The resolution of that question, of course, can't happen without some spectacular special effects, which is where James Gunn's direction comes in. On his second go-around, he is just as in command of the action on screen as he was before, bringing numerous vibrant planets, bizarre species, and strange alien cities to vivid life on screen. The arrival on Ego's planet was filled with larger-than-life grandeur even in 2-D, like stepping into Oz for the first time, while the Sovereign's homeworld felt appropriately gaudy in its application of technology, as befits a species who used genetic engineering to color their skin gold. The action is put together remarkably well, a mix of space battles, hand-to-hand fights, and raging shootouts. Much of it is larger-than-life, starting with a scene where Rocket, stranded on a wilderness planet after Ego takes away Peter, Gamora, and Drax, booby-traps the crash site and takes out waves of Yondu's men in scenes that feel almost like a Looney Tunes cartoon with how the poor suckers get launched into the treetops over and over.

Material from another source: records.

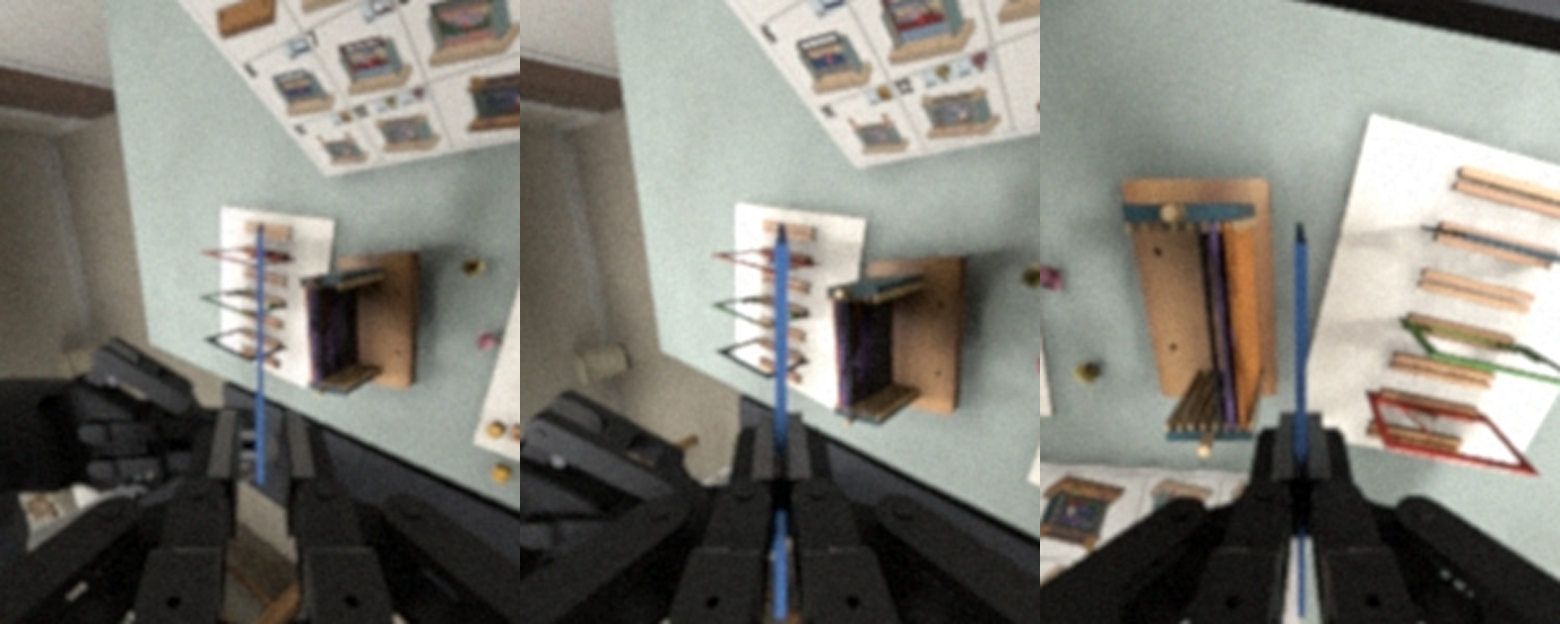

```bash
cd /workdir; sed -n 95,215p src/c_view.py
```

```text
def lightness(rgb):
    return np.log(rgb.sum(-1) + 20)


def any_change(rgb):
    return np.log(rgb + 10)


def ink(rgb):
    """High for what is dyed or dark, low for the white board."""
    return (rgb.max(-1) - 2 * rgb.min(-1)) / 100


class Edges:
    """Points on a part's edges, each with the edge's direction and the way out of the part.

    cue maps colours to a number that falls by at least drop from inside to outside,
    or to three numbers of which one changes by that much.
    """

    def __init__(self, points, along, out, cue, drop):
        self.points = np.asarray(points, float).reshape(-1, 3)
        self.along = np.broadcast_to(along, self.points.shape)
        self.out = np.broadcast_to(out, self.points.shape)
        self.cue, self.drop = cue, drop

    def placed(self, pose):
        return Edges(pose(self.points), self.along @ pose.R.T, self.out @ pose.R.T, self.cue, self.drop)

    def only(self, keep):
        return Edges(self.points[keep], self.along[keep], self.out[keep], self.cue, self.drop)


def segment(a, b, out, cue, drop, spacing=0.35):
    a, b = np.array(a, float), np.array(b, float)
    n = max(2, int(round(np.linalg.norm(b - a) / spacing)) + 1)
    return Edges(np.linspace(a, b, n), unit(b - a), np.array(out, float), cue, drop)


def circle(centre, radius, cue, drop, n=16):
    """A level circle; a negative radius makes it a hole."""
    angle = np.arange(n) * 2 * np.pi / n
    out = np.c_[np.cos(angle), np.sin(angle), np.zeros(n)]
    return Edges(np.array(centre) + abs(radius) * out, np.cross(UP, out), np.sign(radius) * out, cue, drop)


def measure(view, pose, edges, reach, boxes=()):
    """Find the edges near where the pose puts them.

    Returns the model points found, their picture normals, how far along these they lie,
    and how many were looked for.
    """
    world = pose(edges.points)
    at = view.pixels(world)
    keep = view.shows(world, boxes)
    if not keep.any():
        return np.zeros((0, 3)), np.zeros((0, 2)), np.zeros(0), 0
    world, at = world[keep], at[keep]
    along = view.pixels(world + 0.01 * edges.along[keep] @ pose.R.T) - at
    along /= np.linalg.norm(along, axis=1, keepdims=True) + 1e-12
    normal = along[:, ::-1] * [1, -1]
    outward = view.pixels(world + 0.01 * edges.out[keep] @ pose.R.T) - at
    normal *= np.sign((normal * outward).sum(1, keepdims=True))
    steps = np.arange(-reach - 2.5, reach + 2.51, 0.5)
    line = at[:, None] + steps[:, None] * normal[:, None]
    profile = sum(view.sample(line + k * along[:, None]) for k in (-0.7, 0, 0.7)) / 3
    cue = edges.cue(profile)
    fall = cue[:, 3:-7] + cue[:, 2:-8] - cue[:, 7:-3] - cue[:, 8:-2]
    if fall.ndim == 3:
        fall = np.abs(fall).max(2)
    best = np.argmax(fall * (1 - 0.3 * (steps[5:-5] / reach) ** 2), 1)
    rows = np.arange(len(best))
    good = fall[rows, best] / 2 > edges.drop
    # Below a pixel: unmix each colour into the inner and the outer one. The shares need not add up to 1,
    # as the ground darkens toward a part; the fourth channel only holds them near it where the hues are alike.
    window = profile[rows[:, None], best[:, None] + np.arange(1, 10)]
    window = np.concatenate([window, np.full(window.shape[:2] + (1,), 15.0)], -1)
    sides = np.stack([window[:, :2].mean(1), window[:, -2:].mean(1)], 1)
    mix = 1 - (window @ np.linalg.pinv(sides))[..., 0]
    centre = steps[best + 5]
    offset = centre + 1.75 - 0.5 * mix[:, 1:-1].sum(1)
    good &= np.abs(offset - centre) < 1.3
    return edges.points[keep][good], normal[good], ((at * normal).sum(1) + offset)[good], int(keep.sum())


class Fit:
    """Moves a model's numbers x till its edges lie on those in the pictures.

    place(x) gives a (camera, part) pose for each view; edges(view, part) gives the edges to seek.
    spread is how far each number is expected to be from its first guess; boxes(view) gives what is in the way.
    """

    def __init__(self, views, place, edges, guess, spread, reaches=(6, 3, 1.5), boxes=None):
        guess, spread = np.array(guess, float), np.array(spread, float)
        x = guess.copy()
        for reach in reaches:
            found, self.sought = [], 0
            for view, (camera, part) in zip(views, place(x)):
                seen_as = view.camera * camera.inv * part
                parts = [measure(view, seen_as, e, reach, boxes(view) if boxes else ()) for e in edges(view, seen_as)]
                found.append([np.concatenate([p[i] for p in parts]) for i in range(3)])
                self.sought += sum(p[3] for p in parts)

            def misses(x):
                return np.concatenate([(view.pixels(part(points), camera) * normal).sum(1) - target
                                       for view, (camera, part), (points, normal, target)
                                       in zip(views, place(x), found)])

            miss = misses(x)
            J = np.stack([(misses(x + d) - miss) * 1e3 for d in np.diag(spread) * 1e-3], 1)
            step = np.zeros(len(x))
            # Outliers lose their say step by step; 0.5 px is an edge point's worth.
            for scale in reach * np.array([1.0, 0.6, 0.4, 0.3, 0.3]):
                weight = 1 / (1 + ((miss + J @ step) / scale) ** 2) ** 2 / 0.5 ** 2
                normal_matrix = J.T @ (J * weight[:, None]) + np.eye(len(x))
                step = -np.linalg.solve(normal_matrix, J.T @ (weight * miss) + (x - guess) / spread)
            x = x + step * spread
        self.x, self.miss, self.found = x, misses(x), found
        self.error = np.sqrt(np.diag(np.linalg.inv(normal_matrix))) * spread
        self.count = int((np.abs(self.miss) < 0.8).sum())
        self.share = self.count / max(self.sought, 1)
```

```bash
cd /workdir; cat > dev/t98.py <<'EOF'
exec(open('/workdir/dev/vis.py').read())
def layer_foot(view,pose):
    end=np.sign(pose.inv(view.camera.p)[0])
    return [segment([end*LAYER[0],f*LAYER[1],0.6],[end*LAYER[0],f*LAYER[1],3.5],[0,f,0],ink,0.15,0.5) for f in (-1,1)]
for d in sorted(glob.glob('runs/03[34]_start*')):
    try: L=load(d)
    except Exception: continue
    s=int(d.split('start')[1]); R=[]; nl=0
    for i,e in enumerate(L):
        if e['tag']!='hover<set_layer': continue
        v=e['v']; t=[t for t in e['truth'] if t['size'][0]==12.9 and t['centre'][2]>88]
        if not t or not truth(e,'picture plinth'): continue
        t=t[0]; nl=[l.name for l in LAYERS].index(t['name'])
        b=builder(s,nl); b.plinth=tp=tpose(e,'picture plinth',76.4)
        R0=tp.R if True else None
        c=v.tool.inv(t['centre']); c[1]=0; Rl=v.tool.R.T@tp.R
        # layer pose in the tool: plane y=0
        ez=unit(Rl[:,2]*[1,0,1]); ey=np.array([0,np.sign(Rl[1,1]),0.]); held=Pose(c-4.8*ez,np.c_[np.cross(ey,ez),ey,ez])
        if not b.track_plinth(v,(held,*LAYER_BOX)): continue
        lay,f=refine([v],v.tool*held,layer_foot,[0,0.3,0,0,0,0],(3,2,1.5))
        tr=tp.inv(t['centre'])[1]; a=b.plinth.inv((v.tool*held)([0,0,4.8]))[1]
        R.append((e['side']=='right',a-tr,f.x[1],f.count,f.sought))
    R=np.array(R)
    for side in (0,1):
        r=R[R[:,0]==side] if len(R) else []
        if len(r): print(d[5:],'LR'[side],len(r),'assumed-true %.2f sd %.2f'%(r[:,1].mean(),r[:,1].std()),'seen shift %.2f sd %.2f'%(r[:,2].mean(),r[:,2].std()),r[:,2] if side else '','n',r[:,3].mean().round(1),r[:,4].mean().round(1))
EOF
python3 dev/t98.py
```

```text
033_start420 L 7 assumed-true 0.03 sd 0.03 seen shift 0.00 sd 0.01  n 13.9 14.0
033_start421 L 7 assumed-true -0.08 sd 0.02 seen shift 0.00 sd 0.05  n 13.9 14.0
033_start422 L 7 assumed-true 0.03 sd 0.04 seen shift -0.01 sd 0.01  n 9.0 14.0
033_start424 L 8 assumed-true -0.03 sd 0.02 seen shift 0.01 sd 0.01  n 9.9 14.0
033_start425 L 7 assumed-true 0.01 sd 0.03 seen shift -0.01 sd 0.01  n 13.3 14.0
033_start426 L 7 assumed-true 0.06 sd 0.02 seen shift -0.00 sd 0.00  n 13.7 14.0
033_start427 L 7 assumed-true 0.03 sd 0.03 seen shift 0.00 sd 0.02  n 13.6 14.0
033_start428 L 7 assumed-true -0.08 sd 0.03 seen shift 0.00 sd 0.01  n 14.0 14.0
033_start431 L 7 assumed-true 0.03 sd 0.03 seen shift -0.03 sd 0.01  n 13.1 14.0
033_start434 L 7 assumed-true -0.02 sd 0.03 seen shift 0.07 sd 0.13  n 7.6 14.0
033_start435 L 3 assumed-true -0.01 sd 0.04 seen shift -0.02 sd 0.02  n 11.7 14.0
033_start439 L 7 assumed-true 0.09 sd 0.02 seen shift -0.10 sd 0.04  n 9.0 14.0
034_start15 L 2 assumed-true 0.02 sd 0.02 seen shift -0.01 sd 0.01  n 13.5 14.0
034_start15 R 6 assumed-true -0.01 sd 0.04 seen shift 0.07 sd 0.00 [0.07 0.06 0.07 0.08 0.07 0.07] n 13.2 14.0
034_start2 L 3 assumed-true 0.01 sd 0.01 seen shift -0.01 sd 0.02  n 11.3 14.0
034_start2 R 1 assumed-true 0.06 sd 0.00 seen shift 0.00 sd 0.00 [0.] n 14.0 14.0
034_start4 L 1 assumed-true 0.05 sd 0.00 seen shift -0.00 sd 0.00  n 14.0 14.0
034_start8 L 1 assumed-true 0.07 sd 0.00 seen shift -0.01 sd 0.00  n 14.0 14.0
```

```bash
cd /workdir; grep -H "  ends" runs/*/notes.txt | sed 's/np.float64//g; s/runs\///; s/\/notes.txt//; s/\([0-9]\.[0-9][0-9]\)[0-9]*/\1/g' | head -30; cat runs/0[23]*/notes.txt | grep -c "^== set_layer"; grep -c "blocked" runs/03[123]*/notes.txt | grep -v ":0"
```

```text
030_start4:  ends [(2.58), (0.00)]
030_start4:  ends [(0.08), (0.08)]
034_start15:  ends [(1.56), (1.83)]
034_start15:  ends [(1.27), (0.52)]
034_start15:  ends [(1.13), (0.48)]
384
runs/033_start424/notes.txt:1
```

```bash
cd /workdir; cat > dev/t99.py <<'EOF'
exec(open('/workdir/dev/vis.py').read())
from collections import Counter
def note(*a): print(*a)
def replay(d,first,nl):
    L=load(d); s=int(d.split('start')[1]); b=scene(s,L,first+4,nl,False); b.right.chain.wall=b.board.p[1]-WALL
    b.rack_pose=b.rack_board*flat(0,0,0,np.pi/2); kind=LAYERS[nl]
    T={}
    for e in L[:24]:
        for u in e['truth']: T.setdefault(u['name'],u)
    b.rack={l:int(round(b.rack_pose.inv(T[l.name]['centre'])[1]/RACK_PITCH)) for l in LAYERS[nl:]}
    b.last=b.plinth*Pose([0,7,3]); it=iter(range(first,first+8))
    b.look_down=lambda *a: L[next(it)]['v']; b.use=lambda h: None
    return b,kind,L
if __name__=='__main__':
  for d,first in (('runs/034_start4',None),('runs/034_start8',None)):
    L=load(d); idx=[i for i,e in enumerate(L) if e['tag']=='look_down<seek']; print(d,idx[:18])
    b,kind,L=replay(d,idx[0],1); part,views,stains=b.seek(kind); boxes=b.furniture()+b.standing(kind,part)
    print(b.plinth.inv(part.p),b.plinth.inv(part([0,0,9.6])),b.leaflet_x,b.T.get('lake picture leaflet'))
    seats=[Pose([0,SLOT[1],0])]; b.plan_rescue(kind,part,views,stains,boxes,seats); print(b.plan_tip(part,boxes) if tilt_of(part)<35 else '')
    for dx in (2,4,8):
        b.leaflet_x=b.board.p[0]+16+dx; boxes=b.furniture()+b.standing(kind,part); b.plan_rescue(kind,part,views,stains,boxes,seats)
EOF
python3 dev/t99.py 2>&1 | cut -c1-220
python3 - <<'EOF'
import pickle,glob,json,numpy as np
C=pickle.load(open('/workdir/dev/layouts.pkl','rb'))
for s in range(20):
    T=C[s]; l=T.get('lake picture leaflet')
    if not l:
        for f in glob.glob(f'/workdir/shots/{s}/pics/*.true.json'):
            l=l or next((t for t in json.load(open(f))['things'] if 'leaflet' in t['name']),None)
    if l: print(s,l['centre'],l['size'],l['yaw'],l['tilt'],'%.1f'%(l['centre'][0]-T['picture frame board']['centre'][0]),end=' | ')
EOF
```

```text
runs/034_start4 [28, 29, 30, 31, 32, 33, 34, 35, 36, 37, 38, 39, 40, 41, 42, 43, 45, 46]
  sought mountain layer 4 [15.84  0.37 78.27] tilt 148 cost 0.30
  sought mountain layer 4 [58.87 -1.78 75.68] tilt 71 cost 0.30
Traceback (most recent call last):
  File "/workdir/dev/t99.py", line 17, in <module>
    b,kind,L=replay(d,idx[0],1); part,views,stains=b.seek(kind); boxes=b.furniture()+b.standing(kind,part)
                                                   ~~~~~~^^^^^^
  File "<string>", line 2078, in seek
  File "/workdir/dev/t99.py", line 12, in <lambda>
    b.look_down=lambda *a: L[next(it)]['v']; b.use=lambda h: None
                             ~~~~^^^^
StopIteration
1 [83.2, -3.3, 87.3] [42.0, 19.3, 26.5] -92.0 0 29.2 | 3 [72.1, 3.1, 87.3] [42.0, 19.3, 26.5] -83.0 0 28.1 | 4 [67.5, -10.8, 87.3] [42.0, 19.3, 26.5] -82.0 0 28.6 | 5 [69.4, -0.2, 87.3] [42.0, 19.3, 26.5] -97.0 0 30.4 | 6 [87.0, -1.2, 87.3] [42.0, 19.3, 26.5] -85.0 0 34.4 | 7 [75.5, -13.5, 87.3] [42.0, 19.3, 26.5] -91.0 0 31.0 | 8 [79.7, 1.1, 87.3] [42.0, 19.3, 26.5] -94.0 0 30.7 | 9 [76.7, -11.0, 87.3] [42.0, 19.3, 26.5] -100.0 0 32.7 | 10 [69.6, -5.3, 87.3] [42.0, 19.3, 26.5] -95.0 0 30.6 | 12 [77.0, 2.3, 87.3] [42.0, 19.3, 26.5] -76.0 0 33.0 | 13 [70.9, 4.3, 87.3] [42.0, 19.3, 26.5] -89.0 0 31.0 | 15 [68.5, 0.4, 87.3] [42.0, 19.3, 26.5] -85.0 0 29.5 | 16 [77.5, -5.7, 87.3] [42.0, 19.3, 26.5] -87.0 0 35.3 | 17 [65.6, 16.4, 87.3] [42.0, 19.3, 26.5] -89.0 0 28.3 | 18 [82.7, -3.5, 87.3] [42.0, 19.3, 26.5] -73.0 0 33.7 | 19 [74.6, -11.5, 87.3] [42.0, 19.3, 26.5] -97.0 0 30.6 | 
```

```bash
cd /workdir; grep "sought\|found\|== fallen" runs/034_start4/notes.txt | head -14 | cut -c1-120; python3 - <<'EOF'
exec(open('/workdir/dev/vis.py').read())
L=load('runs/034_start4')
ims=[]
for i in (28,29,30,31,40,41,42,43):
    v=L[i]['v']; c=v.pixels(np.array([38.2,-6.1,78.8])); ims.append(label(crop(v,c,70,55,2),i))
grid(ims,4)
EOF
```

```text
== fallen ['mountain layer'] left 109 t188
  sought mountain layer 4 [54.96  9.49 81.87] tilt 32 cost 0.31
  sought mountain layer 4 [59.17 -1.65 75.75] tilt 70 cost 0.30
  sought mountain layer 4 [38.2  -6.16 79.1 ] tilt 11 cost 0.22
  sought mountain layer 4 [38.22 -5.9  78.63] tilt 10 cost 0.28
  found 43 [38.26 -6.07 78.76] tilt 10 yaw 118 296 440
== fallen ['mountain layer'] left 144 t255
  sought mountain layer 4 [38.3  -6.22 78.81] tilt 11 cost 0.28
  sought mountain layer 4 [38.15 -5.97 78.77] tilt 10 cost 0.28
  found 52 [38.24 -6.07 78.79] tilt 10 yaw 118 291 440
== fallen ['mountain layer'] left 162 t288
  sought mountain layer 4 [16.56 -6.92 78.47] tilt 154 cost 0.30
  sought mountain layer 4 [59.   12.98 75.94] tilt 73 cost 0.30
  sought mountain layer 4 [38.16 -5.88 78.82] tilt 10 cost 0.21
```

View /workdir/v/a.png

It's awash in narrow escapes, hope-is-lost moments, and sudden comebacks, feeling as though Gunn is taking the Star Wars style and seeing how far he can go with it. The result is gorgeous, vibrant, explosive, and almost never feeling dull to watch. It also knows when to take its sweet time and slow down, spending most of its second act with the characters as they get separated and go off on their own. It's here where the film really shines, giving everybody, good and bad alike, an arc and a reason to march off to the film's final destination. Just like in the first film, I came to care deeply about these characters, even the villain (one of the better ones that Marvel's movies have seen), such that when it came time for this film to roar at the climax, I felt it in my seat as I genuinely worried whether they'd make it -- no matter how obvious it was that they would.

The Bottom Line

Even if it couldn't hope to surprise me like the first film did, Vol. 2 still flies high with its boundless energy, great humor, and a genuinely touching storyline. It's a follow-up that undoubtedly lives up to its predecessor and is easily worth the price of admission.

Oh, and of course, there are a whole bunch of scenes during and after the end credits. Only one or two of them are really important for sequel purposes, but they are all spirited and often hilarious, and that's not even counting the song.